Je me suis protégée seule, avec les moyens du bord. J’ai annoncé que je ne ferais pas une nouvelle saison à ce poste. Il a décrété que je n’étais pas professionnelle. La hiérarchie de la rédaction de TF1 s’est alignée. « T’en riras dans dix ans, mais tu n’es pas faite pour ce métier », me disait-on.

 

Je suis partie pour LCI, qui inventait l’information continue, où j’ai construit quinze ans d’une honorable carrière. Je n’ai plus jamais travaillé dans la rédaction de TF1. Je n’ai plus jamais regardé le « 20 heures ». J’ai caché mon angoisse les rares fois où nous nous sommes croisés.

Mon silence a participé à élever le mur de la toute-puissance et de l’impunité.

TF1 pouvait sourire de son roi cavaleur qui fait des « petits bisous dans le cou », croire à un dragueur lourd et répétitif, prévenir les jeunes femmes du danger, dénoncer perfidement leur goût pour le pouvoir et les laisser aller au casse-pipe. Il était si charmant ! Un homme couvert de femmes, où est le mal ? La séduction n’est-elle pas un des habits de la gloire ?

 

La question est mal posée. Les termes sont à renverser : mon employeur pouvait-il ignorer l’ambiance malsaine qu’imposait sa vedette ? Ai-je travaillé en sécurité ? Ai-je été protégée ?

Le silence issu de la honte et du rapport de pouvoir, c’est la banalité du viol, qu’il se passe dans un monde sous les projecteurs ou dans l’ombre du bureau d’un sous-directeur d’une petite entreprise.

Les années ont passé. L’eau a coulé sous les ponts, parfois noire, parfois claire. J’ai remis les responsabilités à leur place. La honte s’est effilochée. La prescription s’est installée.

Vingt-huit ans après, la plainte d’une jeune femme que je ne connais pas est venue réveiller le souvenir enfoui de ces minutes poisseuses. C’est un classique des affaires de viol : on se tait jusqu’à ce que d’autres aient besoin de vous. On parle pour que justice se fasse.

 

Dans cette affaire précise, quelque chose m’a intriguée : les femmes qui veulent bien être nommées sont celles qui ont évité le rapport sexuel. Pour les autres, l’anonymat est de mise. Tout se passe comme si, dès qu’il vous approche de trop près, le sexe de l’homme a le pouvoir magique de vous museler, comme s’il restait une trace de la culture de l’honneur perdu, de salissure inavouable.
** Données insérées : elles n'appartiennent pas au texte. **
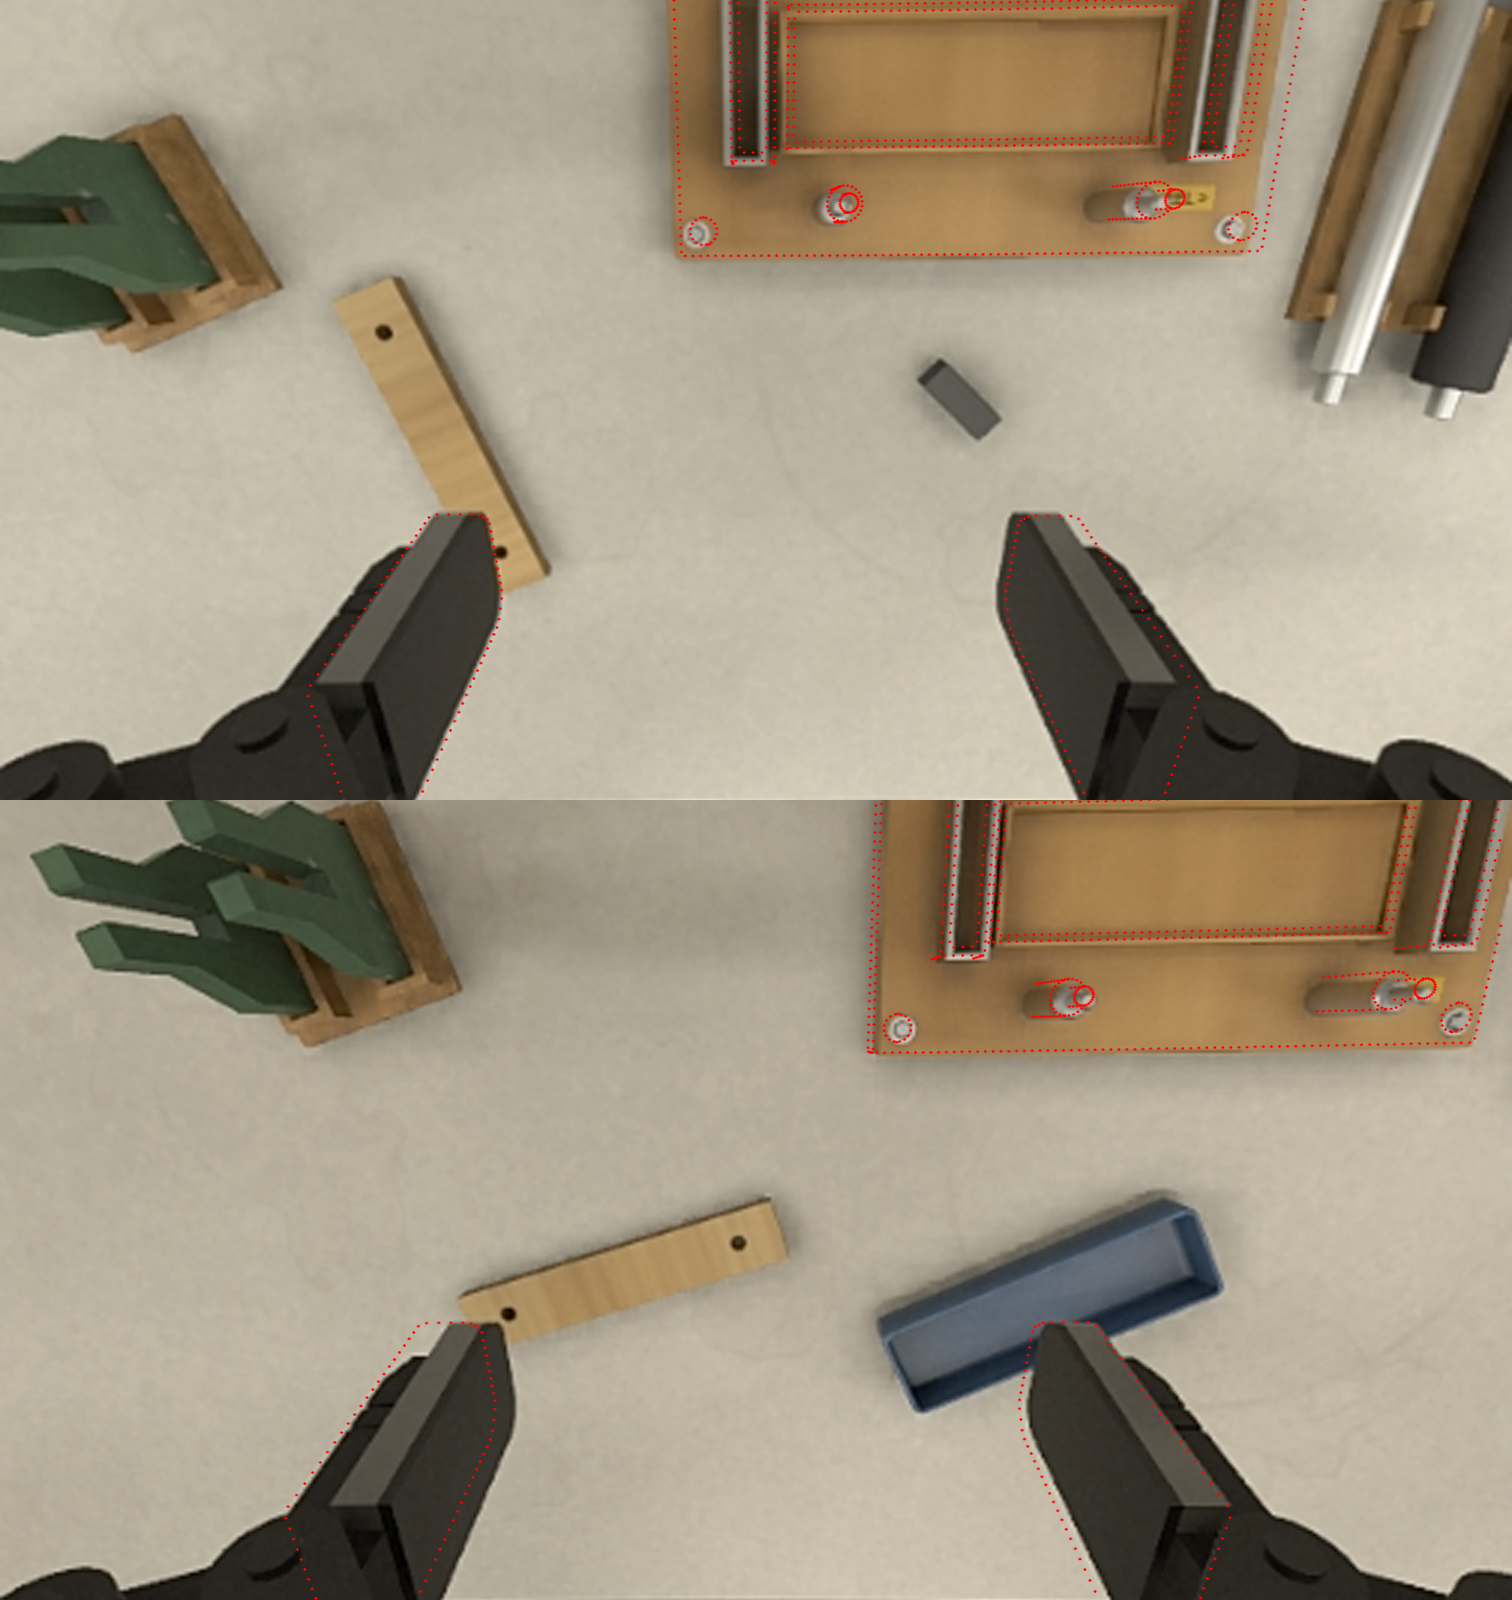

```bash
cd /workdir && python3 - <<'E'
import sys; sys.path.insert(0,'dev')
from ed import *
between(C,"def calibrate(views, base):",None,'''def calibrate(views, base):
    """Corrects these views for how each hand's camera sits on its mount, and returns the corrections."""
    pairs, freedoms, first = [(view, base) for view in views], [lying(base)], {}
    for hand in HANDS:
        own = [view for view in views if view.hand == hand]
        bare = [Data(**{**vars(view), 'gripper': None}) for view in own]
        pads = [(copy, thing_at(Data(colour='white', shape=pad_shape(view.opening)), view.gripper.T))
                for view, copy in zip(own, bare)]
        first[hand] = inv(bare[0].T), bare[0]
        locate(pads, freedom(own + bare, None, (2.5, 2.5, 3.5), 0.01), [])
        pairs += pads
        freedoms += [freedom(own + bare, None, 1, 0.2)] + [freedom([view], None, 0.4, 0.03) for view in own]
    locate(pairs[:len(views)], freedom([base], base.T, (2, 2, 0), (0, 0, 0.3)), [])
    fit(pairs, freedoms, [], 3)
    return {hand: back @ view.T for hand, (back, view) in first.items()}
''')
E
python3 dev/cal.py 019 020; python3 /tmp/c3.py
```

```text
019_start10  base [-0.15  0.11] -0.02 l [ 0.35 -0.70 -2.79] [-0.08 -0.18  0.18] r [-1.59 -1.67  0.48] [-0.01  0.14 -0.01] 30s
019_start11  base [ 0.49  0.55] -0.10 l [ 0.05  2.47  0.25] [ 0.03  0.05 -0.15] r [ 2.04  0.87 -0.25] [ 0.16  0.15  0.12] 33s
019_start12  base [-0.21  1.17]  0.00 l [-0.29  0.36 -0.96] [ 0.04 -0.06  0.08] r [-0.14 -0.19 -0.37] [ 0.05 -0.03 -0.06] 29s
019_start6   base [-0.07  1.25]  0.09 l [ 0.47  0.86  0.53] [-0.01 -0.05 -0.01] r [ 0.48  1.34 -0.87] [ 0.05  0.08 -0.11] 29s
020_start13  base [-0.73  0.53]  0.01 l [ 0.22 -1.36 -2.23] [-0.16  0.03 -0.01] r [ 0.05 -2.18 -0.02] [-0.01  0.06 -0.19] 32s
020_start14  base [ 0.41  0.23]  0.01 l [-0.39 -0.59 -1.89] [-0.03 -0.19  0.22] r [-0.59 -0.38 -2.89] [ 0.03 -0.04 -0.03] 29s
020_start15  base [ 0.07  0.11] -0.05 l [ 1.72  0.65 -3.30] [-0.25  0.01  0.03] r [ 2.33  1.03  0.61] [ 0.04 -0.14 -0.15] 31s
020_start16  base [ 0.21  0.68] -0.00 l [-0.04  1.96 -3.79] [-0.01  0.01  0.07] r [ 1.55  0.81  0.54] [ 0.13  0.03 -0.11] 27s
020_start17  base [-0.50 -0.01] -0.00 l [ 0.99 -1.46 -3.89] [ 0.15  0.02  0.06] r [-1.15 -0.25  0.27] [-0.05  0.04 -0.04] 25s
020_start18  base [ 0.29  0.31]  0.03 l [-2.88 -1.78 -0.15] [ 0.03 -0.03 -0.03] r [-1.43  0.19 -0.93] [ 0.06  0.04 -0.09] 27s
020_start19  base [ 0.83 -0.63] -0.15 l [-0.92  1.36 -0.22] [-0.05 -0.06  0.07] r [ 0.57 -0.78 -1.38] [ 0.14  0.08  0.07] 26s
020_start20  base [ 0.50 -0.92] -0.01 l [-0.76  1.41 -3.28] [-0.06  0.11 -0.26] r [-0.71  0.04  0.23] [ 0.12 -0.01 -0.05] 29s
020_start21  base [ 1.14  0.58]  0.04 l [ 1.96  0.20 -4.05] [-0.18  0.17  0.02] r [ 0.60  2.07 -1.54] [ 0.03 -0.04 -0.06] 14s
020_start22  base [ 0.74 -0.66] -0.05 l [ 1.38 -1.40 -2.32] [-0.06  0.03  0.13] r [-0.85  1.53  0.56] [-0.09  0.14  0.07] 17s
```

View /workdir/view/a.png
Je sais les risques que je prends à parler à visage découvert ; qu’on invoque « une quête inconvenante de notoriété » ; qu’on laisse entendre que j’aurais quoi que ce soit à gagner à me faire passer pour une victime. Voir ma photo à côté de la sienne me réduira à ces minutes poisseuses. Chaque fois, ce sera une pièce de plus dans la machine à taire qui renforce si activement la forteresse de l’impunité.

Les gens qui m’aiment savent. Mes enfants m’encouragent à parler, certains de mes amis à me méfier. Si je ne peux pas témoigner aujourd’hui, qui le pourra jamais ?

 

 

Des investigations sont ouvertes sur les faits rapportés par Hélène Devynck à l’encontre de Patrick Poivre d’Arvor, qui est présumé innocent.